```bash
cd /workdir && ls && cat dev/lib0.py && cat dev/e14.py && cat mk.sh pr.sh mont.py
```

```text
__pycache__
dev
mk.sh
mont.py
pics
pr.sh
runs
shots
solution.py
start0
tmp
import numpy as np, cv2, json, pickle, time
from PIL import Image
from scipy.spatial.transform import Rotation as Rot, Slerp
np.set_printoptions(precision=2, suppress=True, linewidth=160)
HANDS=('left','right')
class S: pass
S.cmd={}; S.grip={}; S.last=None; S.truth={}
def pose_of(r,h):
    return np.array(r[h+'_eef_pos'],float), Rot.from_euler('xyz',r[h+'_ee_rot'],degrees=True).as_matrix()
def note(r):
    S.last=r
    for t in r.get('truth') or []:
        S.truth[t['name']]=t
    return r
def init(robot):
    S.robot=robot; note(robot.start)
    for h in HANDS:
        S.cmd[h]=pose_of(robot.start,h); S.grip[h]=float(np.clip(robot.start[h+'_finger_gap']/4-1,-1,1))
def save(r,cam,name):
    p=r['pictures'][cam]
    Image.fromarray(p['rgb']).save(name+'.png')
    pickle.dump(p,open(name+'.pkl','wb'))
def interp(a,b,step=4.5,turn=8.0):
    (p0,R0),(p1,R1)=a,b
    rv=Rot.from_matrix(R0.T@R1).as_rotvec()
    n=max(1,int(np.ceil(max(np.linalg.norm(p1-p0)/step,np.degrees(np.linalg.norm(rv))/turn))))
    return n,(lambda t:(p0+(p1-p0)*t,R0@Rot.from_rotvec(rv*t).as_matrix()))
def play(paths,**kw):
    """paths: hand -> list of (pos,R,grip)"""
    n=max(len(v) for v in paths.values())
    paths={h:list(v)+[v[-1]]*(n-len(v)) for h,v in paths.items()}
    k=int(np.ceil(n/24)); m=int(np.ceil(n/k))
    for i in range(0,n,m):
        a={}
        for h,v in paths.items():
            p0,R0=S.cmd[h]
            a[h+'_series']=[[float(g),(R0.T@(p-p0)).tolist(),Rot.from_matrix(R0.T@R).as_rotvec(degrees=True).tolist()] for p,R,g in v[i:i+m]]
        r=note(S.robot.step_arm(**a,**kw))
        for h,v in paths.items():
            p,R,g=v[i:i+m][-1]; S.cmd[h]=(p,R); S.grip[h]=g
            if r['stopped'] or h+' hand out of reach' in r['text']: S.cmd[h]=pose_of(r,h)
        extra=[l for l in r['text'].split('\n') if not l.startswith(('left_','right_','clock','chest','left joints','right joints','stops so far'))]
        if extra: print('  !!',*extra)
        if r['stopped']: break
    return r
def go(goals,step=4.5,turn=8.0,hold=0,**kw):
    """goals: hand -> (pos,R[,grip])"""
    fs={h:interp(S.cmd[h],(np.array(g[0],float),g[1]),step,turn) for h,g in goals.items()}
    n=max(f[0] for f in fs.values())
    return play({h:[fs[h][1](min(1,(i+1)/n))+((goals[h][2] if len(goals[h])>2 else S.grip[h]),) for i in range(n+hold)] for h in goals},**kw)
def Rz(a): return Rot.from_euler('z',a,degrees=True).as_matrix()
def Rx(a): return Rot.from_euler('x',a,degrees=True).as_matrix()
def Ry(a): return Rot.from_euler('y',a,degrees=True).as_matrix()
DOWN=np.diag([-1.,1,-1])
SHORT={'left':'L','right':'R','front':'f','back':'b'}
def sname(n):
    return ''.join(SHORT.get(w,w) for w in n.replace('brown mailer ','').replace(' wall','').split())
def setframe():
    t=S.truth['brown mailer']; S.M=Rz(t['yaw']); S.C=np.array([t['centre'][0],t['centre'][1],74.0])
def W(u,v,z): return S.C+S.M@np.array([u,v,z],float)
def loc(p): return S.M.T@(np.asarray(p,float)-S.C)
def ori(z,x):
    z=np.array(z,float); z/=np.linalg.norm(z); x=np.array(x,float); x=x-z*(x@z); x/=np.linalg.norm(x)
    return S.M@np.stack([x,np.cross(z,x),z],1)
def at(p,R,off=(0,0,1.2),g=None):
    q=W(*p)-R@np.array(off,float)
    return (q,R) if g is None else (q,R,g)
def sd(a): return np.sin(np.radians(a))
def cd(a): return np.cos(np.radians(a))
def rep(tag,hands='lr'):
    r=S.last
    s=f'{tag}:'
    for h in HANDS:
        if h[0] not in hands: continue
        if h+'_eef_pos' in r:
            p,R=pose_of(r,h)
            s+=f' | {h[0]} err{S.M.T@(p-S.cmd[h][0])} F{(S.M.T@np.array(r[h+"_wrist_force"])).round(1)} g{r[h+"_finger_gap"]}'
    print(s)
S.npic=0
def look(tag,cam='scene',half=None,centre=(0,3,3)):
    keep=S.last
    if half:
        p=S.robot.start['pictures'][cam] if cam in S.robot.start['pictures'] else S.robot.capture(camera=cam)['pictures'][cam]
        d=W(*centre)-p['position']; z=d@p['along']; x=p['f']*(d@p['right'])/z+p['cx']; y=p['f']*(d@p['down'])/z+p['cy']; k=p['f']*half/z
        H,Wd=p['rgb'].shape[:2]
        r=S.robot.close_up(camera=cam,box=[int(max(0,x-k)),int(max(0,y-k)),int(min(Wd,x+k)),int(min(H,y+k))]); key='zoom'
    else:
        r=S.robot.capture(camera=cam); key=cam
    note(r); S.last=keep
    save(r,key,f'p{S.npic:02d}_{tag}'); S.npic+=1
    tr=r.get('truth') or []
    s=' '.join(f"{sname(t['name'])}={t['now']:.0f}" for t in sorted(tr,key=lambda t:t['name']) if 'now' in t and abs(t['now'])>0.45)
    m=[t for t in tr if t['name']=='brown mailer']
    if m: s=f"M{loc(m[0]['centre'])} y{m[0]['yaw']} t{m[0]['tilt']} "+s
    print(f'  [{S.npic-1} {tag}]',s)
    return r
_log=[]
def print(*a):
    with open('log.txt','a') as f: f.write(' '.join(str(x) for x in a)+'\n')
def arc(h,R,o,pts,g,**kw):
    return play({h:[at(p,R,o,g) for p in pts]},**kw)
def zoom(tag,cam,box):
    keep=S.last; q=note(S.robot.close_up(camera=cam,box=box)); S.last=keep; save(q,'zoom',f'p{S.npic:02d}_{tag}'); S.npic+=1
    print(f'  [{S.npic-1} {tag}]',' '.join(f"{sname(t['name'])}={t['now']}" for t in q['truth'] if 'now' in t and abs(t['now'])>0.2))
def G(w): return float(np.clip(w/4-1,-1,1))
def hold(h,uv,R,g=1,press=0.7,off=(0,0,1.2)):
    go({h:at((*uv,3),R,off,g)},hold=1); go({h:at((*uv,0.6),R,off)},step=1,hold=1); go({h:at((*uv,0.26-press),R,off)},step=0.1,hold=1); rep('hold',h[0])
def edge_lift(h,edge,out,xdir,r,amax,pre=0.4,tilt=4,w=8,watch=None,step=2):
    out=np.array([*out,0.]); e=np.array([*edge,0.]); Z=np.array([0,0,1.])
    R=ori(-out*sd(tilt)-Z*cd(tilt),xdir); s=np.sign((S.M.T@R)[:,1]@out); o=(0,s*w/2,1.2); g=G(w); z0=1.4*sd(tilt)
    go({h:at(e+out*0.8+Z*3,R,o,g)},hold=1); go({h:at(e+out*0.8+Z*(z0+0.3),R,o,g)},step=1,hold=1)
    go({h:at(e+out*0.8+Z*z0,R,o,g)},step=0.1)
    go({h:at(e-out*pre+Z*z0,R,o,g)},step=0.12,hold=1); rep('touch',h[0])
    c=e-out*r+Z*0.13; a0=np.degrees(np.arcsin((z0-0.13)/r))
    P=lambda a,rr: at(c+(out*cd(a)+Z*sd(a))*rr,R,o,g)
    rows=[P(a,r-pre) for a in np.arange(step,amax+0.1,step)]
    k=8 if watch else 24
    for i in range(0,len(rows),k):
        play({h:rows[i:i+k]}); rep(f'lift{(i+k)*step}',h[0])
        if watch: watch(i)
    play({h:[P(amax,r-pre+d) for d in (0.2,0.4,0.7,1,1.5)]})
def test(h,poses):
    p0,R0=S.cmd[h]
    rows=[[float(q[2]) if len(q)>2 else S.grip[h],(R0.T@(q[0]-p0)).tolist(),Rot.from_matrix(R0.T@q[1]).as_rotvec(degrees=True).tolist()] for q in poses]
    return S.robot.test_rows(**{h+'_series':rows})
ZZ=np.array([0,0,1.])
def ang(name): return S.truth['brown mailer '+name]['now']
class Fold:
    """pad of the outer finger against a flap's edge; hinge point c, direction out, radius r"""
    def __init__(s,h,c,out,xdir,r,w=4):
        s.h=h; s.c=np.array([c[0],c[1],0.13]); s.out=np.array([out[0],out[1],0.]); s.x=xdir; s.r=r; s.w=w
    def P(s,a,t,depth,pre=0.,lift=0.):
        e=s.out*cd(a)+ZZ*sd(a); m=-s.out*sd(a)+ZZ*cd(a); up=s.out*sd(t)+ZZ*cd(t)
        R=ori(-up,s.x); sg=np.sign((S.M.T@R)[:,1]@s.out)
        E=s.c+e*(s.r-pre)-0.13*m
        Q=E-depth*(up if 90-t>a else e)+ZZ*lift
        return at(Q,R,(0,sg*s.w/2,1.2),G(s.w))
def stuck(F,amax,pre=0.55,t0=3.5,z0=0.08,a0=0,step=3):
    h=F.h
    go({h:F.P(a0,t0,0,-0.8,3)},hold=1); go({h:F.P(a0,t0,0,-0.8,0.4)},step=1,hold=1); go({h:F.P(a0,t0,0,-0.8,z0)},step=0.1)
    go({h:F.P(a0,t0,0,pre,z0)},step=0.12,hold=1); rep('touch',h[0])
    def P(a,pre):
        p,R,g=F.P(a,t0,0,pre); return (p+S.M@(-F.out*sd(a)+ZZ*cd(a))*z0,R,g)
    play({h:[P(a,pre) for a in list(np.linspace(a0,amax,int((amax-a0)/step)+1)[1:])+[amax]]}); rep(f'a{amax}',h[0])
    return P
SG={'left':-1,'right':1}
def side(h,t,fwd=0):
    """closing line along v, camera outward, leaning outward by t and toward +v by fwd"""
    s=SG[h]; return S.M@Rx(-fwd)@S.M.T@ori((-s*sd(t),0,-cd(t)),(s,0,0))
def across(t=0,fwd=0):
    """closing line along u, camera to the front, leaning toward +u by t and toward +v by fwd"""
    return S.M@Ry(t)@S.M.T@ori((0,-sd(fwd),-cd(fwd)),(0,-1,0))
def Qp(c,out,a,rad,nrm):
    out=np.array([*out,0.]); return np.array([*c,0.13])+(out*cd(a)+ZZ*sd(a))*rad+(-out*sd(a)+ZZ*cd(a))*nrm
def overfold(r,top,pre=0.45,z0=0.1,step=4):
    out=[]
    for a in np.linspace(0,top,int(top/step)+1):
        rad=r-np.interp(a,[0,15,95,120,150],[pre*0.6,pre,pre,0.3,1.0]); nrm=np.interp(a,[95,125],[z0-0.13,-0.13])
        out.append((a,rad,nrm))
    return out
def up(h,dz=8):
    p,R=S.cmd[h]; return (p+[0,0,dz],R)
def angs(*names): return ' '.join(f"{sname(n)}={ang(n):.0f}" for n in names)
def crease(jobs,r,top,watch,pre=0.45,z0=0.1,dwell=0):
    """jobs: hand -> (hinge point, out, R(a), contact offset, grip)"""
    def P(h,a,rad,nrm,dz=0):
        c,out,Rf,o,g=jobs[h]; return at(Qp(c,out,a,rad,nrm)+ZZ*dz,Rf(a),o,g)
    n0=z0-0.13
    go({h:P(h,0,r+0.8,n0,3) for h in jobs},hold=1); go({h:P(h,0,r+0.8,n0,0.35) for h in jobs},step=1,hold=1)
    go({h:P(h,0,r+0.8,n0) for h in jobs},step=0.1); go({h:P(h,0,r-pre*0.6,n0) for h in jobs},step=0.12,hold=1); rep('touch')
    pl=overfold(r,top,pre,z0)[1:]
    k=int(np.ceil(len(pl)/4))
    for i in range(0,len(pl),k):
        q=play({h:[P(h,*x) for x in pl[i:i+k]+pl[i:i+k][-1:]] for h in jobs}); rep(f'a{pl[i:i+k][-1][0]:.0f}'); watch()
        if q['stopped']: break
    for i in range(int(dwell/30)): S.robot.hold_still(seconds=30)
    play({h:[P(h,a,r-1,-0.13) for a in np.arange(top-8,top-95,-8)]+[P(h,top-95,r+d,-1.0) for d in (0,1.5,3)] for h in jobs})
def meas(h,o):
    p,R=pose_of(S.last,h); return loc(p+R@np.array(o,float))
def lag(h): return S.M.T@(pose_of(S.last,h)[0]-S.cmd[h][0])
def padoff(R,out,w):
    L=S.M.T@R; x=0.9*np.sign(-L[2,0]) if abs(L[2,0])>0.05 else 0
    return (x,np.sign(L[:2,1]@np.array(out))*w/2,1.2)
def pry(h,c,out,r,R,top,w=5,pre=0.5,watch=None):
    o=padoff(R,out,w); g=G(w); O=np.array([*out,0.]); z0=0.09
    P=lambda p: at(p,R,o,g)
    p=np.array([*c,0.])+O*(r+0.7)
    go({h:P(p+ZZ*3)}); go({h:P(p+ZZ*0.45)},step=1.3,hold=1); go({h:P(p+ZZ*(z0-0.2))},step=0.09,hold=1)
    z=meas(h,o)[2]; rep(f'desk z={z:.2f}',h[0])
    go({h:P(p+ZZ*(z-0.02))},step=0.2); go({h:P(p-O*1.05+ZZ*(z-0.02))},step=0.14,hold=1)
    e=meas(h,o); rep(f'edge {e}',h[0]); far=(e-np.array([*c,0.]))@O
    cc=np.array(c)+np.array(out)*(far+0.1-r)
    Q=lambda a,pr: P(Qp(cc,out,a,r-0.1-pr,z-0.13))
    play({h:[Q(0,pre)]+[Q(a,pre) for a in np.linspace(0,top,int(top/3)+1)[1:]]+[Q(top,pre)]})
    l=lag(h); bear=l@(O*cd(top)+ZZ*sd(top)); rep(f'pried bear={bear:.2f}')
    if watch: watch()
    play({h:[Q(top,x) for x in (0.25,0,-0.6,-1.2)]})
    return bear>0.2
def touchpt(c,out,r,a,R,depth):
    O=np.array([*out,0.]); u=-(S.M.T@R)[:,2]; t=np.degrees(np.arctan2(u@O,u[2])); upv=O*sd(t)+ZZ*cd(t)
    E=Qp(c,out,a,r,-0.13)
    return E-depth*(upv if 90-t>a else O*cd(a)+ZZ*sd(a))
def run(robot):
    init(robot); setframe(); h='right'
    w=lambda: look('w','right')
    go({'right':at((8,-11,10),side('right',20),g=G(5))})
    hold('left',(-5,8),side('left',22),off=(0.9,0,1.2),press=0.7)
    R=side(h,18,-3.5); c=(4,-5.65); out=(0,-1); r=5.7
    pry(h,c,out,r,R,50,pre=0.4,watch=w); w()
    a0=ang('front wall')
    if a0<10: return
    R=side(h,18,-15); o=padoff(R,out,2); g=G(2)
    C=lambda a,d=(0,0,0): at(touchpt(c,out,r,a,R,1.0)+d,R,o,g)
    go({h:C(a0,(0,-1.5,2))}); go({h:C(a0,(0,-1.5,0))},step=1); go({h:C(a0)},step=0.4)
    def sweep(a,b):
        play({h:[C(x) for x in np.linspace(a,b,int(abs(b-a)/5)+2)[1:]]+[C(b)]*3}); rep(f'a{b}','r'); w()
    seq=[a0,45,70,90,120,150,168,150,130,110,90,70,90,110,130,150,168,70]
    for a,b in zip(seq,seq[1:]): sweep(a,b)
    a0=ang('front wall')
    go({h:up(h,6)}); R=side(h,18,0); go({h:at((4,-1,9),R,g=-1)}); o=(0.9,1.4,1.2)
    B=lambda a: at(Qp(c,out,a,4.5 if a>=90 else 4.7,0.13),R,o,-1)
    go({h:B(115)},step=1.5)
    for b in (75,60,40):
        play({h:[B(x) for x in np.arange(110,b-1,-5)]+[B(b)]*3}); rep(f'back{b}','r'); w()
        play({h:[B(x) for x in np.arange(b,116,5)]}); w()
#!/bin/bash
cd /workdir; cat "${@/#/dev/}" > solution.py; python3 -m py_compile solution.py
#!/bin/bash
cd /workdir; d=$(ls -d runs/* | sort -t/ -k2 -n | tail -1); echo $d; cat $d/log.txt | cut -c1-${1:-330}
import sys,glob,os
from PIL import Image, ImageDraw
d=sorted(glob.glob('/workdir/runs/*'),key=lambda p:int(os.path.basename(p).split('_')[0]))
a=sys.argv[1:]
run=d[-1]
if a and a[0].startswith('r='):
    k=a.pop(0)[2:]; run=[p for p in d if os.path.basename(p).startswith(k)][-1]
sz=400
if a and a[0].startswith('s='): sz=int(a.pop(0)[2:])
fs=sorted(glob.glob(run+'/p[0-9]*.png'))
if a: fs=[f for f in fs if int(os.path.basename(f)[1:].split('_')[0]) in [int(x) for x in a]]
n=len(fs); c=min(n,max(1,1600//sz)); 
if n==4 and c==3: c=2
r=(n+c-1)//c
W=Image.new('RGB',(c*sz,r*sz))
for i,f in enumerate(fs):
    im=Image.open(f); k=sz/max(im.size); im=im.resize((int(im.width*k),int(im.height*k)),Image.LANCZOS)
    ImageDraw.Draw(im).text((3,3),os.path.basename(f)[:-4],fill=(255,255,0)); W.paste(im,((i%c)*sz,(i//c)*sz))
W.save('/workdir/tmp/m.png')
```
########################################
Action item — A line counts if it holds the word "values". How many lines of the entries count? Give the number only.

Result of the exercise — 2